This essay will be a chapter in a book about Comiskey Park, edited by Floyd Sullivan, to be published probably in 2013
It’s a frigid weekend in March, and I’ve taken my kids to play in the park – Comiskey Park.
On the infield grass, where Nellie Fox used to scoop up grounders, Sarah is running and bouncing and jumping, the cold wind twisting her curly hair this way and that. She’s not quite three. On her feet, she wears boots of dainty pink plastic because of all the mud.
David, who is five, is racing like a gazelle near the pitcher’s mound where Ted Lyons, Billy Pierce and LaMarr Hoyt used to twist, turn and send the baseball hurtling to the plate. He’s laughing out loud with the joy of movement. Held tight in his hand is a golf ball he’s found somewhere on the field.
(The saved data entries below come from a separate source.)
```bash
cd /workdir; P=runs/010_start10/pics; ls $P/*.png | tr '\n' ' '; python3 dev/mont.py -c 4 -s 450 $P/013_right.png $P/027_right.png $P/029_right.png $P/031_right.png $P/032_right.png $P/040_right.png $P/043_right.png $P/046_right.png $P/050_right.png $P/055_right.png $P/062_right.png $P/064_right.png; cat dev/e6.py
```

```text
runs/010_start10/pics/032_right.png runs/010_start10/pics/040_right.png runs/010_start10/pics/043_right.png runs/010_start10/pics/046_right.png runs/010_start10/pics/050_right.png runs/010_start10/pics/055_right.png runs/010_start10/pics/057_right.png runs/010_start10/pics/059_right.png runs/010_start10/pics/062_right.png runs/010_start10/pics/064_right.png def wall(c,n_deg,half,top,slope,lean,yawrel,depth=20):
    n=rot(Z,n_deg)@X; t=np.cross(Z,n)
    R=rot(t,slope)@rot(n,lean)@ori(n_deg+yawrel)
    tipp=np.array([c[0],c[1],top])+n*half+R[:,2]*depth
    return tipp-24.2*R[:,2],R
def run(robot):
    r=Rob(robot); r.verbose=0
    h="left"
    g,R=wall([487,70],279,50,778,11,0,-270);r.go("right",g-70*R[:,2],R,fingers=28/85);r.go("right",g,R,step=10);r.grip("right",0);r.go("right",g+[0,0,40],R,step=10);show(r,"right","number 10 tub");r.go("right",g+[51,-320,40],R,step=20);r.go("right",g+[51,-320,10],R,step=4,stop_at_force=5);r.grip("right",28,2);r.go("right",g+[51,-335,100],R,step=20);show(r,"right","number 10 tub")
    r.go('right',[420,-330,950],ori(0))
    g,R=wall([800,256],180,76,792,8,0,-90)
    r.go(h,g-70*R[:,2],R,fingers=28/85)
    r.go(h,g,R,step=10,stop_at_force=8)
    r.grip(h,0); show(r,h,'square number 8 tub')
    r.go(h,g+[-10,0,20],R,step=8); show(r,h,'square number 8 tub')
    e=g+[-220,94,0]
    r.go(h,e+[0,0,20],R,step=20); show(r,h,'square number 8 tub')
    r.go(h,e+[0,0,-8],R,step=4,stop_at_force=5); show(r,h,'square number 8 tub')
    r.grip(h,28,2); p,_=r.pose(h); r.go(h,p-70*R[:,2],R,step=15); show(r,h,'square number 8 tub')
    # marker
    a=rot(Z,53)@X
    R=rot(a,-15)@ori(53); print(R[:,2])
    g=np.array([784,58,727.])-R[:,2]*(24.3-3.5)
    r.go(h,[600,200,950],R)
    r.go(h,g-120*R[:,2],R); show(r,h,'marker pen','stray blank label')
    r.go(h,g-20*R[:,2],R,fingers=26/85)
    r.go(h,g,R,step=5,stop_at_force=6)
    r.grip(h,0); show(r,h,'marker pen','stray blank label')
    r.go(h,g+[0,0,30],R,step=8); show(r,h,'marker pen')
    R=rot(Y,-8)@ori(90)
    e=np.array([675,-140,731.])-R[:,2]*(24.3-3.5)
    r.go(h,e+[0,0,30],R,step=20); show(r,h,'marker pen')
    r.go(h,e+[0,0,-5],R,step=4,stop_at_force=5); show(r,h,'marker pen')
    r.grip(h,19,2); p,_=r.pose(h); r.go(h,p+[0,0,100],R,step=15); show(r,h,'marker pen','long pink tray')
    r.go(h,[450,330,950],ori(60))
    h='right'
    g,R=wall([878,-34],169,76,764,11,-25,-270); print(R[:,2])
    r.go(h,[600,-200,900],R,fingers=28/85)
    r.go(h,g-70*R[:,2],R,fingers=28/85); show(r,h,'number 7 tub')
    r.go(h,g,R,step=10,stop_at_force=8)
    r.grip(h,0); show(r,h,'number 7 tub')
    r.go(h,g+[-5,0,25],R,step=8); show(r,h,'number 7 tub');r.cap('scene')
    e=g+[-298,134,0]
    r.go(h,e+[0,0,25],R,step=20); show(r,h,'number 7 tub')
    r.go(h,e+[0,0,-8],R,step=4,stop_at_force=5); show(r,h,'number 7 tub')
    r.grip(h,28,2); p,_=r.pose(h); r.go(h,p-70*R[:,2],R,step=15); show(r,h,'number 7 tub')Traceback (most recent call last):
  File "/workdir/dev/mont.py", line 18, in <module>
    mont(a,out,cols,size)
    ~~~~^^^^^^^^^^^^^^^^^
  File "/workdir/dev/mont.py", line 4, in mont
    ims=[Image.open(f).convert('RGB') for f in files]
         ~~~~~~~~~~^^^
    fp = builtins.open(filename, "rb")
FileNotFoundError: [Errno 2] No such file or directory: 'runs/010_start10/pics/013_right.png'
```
Neither child has much of a sense of what this place is, or what this moment in time represents.
Baseball was last played on this field five months ago and will never be played here again. After eighty-one years as the home of the Chicago White Sox, Comiskey Park is about to be demolished. Across 35th Street, a new, fancier park is set to open in less than a month for the 1991 season. The new stadium looks like a studly model from GQ magazine; the old one, a retired laborer from the city’s Department of Streets and San.
My friend John Williams and his son Sean, who is a few years older than David, are over in the third base dugout. John stands on the dugout steps, gazing out across the field, looking for all the world like Al Lopez during those heady pennant-winning days of 1959.
A Chicago South Sider born and bred, John knows the meaning of this place.
Looking out to left field, he can see the spot where, during the second game of 1959 World Series, Al Smith went back to the wall chasing a high fly off the bat of Charlie Neal. As Smith looked up to watch the ball go into the stands, a fan, reaching for the homer, knocked over his beer – down into Smith’s face.
I’d go out to that spot right now, but, after the end of last season, the entire outfield was denuded, its grass stripped off and donated to a park in Chicago. Now it is a vast sea of mud.
The infield is even worse. The top layer of dirt was scooped up and trucked over to the new stadium, leaving the area gouged and puddle-filled.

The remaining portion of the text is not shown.